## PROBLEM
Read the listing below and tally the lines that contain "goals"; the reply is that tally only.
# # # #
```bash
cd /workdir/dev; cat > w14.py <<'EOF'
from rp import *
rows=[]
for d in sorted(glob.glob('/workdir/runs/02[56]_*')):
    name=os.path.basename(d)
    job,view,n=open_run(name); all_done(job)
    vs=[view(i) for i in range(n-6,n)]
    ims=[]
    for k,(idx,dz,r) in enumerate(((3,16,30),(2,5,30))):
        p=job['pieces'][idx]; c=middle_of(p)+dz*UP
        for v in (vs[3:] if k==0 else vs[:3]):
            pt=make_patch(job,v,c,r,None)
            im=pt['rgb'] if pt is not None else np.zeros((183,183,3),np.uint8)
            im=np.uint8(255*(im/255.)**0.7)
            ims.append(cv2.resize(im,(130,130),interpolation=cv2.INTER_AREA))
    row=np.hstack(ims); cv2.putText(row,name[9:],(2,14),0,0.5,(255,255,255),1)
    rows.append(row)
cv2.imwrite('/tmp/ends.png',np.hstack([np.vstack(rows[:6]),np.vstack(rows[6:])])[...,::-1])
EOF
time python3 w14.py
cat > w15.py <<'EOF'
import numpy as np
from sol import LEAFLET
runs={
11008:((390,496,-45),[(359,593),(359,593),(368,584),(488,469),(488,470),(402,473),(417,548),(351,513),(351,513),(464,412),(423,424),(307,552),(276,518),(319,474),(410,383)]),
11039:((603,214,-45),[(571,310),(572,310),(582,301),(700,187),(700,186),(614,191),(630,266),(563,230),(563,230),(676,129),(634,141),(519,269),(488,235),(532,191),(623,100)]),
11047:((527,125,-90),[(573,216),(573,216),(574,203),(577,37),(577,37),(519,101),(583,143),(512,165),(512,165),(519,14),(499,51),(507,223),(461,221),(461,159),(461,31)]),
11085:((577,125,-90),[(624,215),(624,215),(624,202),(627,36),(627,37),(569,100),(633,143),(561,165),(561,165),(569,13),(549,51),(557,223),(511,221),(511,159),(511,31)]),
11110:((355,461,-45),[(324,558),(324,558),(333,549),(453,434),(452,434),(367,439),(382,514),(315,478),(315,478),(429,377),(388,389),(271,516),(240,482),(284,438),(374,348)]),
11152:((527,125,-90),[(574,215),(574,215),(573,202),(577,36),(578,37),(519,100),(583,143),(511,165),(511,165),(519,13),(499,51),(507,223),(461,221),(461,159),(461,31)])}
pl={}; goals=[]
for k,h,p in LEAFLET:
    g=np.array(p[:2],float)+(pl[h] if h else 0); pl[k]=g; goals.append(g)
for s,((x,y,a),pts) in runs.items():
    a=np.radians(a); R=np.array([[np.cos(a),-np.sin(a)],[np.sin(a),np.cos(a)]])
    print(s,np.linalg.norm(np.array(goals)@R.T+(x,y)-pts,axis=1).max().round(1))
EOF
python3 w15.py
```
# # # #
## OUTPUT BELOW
3